I found a book that seems to help me focus and give some assist in dealing with people with Personality Disorders:
Say Goodbye to Your PDI (Personality Disordered Individuals): Recognize People Who Make You Miserable and Eliminate Them from Your Life for Good! by Stan Kapuchinski M.D.


I find if I read the suggestions in the book on what to do before I have an encounter with the NPD ex it helps me script out situations so I am not suckered into another emotionally draining situation.
Hopefully this will help you, as well.
By Survivor
extending a comment
My mother had a narcissistic mother. My mother had a great deal of anxiety and also put me down a lot when I was growing up.That is what was modeled for her in dealing with a daughter.
I always thought I had to improve myself not realizing the true issue at hand. With low self esteem, I was the perfect person for my NPD ex who I met at 19. I didn’t realize his put downs were put downs. Again I thought I needed to improve myself.
It wasn’t until my daughter was a baby that I realized what I had gotten myself into. My ex had gotten mad at me and did not acknowledge mother’s day because I was not worthy. In fact I wasn’t spoken to for about 2 months (literally). I was so heartbroken that I went to see a mental health person.
She asked me if I realized I was being abused and this was a form of domestic violence. That is when the lightbulb went off in my head. I left my ex 5 years after that trying to hold on for the children.
After I left my narcissistic husband, my parents wanted to talk to me. My parents wanted to know what had happened during my childhood to have picked such a destructive person to marry.

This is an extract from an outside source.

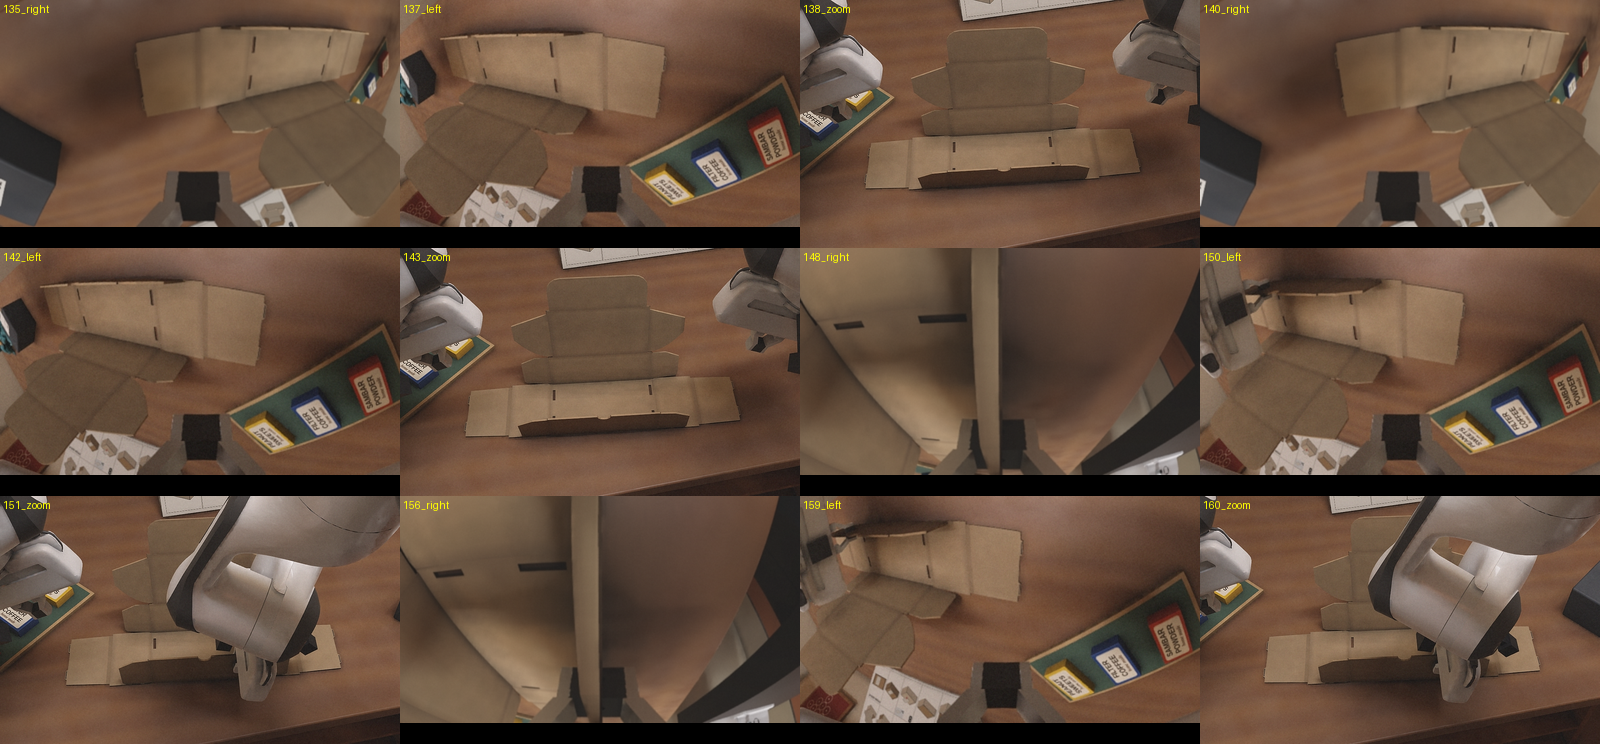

I knew dissecting every mental health issue I observed in their dealings with life would not be beneficial. I told my father that a 30 something year old blaming her parents for mistakes in life really wasn’t appropriate. I told them I knew I was an adult responsible for my actions and behaviors. My father said he didn’t know why I had always been so hard on myself even as a child.
I looked at my mother and told her that I knew her mother always put her down. I mentioned that there were many times she said things to me, even if not intentional, that were the same kind of things her mother would say to her. My father wanted to know these moments in time and I complied.
I mentioned how underweight I was as a child. My mother would always tell me my stomach stuck out and I needed to suck it in. When I finished this example, my mother said, “Well your stomach did stick out.”
I then mentioned another example. I was pregnant when I interviewed for a job. The competition was steep but I was the one chosen for the position. My mother’s compliment at the time was, “You must of interviewed well because no one would hire you looking that big.” When I finished explaining this example, my mother’s comment was, “But you were very big.”
I realized at that moment she would never be able to empathize with my situations in life and somehow my father fed into this dynamic. I did have a choice not to be a product of this environment. I had to accept my family for who they were and realize that I would never obtain the validation I so desperately sought. They would never tell me things were ok.
I had to look into myself to find it and surround myself with others that would support me.